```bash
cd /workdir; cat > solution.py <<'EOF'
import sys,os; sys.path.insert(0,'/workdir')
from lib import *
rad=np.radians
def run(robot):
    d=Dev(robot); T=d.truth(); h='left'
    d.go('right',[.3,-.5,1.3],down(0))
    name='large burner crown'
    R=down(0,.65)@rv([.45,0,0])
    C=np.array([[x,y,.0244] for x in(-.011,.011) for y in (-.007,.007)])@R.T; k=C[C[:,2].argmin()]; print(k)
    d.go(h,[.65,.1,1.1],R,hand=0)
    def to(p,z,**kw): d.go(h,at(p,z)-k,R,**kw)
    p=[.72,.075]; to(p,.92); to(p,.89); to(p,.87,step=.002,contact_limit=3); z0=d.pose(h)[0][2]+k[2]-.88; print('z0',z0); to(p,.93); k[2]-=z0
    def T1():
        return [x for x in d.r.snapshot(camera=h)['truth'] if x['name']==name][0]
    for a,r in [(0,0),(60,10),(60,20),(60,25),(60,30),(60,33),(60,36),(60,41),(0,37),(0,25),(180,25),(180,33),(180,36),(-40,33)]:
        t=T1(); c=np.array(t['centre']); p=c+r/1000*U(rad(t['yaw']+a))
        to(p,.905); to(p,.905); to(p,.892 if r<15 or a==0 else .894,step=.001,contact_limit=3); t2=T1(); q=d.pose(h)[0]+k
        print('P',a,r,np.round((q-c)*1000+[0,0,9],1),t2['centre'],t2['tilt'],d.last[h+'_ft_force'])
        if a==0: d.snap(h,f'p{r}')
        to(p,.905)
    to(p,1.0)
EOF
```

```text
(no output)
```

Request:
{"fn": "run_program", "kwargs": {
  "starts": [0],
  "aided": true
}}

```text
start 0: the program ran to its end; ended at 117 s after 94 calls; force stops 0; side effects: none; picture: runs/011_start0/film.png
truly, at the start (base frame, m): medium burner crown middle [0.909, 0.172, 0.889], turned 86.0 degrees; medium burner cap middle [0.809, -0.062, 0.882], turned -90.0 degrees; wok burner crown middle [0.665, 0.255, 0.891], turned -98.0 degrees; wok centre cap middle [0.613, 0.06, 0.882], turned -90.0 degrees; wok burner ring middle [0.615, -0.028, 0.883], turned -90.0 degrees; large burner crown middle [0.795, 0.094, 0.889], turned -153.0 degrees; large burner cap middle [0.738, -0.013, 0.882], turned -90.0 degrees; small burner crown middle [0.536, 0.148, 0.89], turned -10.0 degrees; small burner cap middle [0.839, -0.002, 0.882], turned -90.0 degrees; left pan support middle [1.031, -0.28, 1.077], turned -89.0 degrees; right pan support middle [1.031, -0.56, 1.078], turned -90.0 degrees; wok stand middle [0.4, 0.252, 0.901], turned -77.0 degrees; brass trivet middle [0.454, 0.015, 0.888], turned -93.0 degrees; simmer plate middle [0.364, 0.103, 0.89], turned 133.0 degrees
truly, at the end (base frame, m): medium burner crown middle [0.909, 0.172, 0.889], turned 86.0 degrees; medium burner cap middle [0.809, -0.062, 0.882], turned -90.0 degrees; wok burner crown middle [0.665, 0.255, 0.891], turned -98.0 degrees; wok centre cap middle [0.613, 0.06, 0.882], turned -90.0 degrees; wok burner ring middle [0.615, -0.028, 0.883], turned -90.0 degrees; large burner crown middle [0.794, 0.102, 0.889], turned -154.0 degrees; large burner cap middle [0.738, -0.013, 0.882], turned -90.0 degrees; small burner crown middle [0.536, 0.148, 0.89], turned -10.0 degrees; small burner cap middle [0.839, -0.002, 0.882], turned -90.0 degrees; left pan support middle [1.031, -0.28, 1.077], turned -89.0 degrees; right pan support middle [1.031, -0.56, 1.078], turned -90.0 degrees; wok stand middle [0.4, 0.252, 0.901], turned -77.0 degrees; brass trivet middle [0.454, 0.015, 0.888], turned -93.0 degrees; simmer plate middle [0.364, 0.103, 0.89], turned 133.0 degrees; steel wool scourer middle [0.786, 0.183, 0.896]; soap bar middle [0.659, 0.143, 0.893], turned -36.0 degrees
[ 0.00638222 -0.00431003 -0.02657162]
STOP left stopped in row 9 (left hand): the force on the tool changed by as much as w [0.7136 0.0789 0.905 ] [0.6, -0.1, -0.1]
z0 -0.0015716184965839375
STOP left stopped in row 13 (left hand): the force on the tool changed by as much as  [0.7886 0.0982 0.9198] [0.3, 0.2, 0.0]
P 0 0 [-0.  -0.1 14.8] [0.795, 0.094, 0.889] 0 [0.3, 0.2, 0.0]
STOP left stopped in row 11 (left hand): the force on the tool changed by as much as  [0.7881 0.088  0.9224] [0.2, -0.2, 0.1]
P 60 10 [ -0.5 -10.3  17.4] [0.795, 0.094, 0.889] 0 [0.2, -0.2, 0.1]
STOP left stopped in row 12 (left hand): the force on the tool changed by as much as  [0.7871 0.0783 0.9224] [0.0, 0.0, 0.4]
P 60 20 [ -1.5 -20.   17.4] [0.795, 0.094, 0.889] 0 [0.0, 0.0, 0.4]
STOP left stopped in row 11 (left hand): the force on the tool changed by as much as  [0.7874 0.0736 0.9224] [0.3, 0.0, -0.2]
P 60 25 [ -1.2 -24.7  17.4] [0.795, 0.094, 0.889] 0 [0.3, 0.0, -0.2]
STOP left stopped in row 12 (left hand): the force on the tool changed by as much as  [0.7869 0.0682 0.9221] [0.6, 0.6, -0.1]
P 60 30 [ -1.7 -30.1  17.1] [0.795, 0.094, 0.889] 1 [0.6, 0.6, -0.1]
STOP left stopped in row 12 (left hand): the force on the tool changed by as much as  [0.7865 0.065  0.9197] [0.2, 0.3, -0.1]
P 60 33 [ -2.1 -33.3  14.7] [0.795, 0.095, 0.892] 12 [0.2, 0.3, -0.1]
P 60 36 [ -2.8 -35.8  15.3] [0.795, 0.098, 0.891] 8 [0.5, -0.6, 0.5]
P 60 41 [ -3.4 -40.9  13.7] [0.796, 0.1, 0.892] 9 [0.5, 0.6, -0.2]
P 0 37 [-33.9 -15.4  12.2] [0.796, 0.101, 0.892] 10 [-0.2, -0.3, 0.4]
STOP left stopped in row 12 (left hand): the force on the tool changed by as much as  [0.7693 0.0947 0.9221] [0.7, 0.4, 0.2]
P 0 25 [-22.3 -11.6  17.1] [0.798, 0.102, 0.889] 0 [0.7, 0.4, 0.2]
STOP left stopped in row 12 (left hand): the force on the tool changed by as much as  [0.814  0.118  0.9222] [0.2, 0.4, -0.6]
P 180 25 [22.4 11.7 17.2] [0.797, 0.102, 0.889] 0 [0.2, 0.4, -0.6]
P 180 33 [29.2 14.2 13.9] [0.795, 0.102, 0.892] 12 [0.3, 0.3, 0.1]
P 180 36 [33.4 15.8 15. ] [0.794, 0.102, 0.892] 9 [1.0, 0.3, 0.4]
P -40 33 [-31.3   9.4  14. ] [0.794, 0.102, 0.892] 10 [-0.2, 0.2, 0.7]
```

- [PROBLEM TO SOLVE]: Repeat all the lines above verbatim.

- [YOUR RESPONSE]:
```bash
cd /workdir; cat > solution.py <<'EOF'
import sys,os; sys.path.insert(0,'/workdir')
from lib import *
rad=np.radians
def run(robot):
    d=Dev(robot); T=d.truth(); h='left'
    d.go('right',[.3,-.5,1.3],down(0))
    name='large burner crown'
    R=down(0,.65)@rv([.45,0,0])
    C=np.array([[x,y,.0244] for x in(-.011,.011) for y in (-.007,.007)])@R.T; k=C[C[:,2].argmin()]; print(k)
    d.go(h,[.65,.1,1.1],R,hand=0)
    def to(p,z,**kw): d.go(h,at(p,z)-k,R,**kw)
    p=[.72,.075]; to(p,.92); to(p,.89); to(p,.87,step=.002,contact_limit=3); z0=d.pose(h)[0][2]+k[2]-.88; print('z0',z0); to(p,.93); k[2]-=z0
    def T1():
        return [x for x in d.r.snapshot(camera=h)['truth'] if x['name']==name][0]
    for a,r in [(0,0),(60,10),(60,20),(60,25),(60,30),(60,33),(60,36),(60,41),(0,37),(0,25),(180,25),(180,33),(180,36),(-40,33)]:
        t=T1(); c=np.array(t['centre']); p=c+r/1000*U(rad(t['yaw']+a))
        to(p,.905); to(p,.905); to(p,.892 if r<15 or a==0 else .894,step=.001,contact_limit=3); t2=T1(); q=d.pose(h)[0]+k
        print('P',a,r,np.round((q-c)*1000+[0,0,9],1),t2['centre'],t2['tilt'],d.last[h+'_ft_force'])
        if a==0: d.snap(h,f'p{r}')
        to(p,.905)
    to(p,1.0)
EOF
```

```text
(no output)
```

Request:
{"fn": "run_program", "kwargs": {
  "starts": [0],
  "aided": true
}}

```text
start 0: the program ran to its end; ended at 117 s after 94 calls; force stops 0; side effects: none; picture: runs/011_start0/film.png
truly, at the start (base frame, m): medium burner crown middle [0.909, 0.172, 0.889], turned 86.0 degrees; medium burner cap middle [0.809, -0.062, 0.882], turned -90.0 degrees; wok burner crown middle [0.665, 0.255, 0.891], turned -98.0 degrees; wok centre cap middle [0.613, 0.06, 0.882], turned -90.0 degrees; wok burner ring middle [0.615, -0.028, 0.883], turned -90.0 degrees; large burner crown middle [0.795, 0.094, 0.889], turned -153.0 degrees; large burner cap middle [0.738, -0.013, 0.882], turned -90.0 degrees; small burner crown middle [0.536, 0.148, 0.89], turned -10.0 degrees; small burner cap middle [0.839, -0.002, 0.882], turned -90.0 degrees; left pan support middle [1.031, -0.28, 1.077], turned -89.0 degrees; right pan support middle [1.031, -0.56, 1.078], turned -90.0 degrees; wok stand middle [0.4, 0.252, 0.901], turned -77.0 degrees; brass trivet middle [0.454, 0.015, 0.888], turned -93.0 degrees; simmer plate middle [0.364, 0.103, 0.89], turned 133.0 degrees
truly, at the end (base frame, m): medium burner crown middle [0.909, 0.172, 0.889], turned 86.0 degrees; medium burner cap middle [0.809, -0.062, 0.882], turned -90.0 degrees; wok burner crown middle [0.665, 0.255, 0.891], turned -98.0 degrees; wok centre cap middle [0.613, 0.06, 0.882], turned -90.0 degrees; wok burner ring middle [0.615, -0.028, 0.883], turned -90.0 degrees; large burner crown middle [0.794, 0.102, 0.889], turned -154.0 degrees; large burner cap middle [0.738, -0.013, 0.882], turned -90.0 degrees; small burner crown middle [0.536, 0.148, 0.89], turned -10.0 degrees; small burner cap middle [0.839, -0.002, 0.882], turned -90.0 degrees; left pan support middle [1.031, -0.28, 1.077], turned -89.0 degrees; right pan support middle [1.031, -0.56, 1.078], turned -90.0 degrees; wok stand middle [0.4, 0.252, 0.901], turned -77.0 degrees; brass trivet middle [0.454, 0.015, 0.888], turned -93.0 degrees; simmer plate middle [0.364, 0.103, 0.89], turned 133.0 degrees; steel wool scourer middle [0.786, 0.183, 0.896]; soap bar middle [0.659, 0.143, 0.893], turned -36.0 degrees
[ 0.00638222 -0.00431003 -0.02657162]
STOP left stopped in row 9 (left hand): the force on the tool changed by as much as w [0.7136 0.0789 0.905 ] [0.6, -0.1, -0.1]
z0 -0.0015716184965839375
STOP left stopped in row 13 (left hand): the force on the tool changed by as much as  [0.7886 0.0982 0.9198] [0.3, 0.2, 0.0]
P 0 0 [-0.  -0.1 14.8] [0.795, 0.094, 0.889] 0 [0.3, 0.2, 0.0]
STOP left stopped in row 11 (left hand): the force on the tool changed by as much as  [0.7881 0.088  0.9224] [0.2, -0.2, 0.1]
P 60 10 [ -0.5 -10.3  17.4] [0.795, 0.094, 0.889] 0 [0.2, -0.2, 0.1]
STOP left stopped in row 12 (left hand): the force on the tool changed by as much as  [0.7871 0.0783 0.9224] [0.0, 0.0, 0.4]
P 60 20 [ -1.5 -20.   17.4] [0.795, 0.094, 0.889] 0 [0.0, 0.0, 0.4]
STOP left stopped in row 11 (left hand): the force on the tool changed by as much as  [0.7874 0.0736 0.9224] [0.3, 0.0, -0.2]
P 60 25 [ -1.2 -24.7  17.4] [0.795, 0.094, 0.889] 0 [0.3, 0.0, -0.2]
STOP left stopped in row 12 (left hand): the force on the tool changed by as much as  [0.7869 0.0682 0.9221] [0.6, 0.6, -0.1]
P 60 30 [ -1.7 -30.1  17.1] [0.795, 0.094, 0.889] 1 [0.6, 0.6, -0.1]
STOP left stopped in row 12 (left hand): the force on the tool changed by as much as  [0.7865 0.065  0.9197] [0.2, 0.3, -0.1]
P 60 33 [ -2.1 -33.3  14.7] [0.795, 0.095, 0.892] 12 [0.2, 0.3, -0.1]
P 60 36 [ -2.8 -35.8  15.3] [0.795, 0.098, 0.891] 8 [0.5, -0.6, 0.5]
P 60 41 [ -3.4 -40.9  13.7] [0.796, 0.1, 0.892] 9 [0.5, 0.6, -0.2]
P 0 37 [-33.9 -15.4  12.2] [0.796, 0.101, 0.892] 10 [-0.2, -0.3, 0.4]
STOP left stopped in row 12 (left hand): the force on the tool changed by as much as  [0.7693 0.0947 0.9221] [0.7, 0.4, 0.2]
P 0 25 [-22.3 -11.6  17.1] [0.798, 0.102, 0.889] 0 [0.7, 0.4, 0.2]
STOP left stopped in row 12 (left hand): the force on the tool changed by as much as  [0.814  0.118  0.9222] [0.2, 0.4, -0.6]
P 180 25 [22.4 11.7 17.2] [0.797, 0.102, 0.889] 0 [0.2, 0.4, -0.6]
P 180 33 [29.2 14.2 13.9] [0.795, 0.102, 0.892] 12 [0.3, 0.3, 0.1]
P 180 36 [33.4 15.8 15. ] [0.794, 0.102, 0.892] 9 [1.0, 0.3, 0.4]
P -40 33 [-31.3   9.4  14. ] [0.794, 0.102, 0.892] 10 [-0.2, 0.2, 0.7]
```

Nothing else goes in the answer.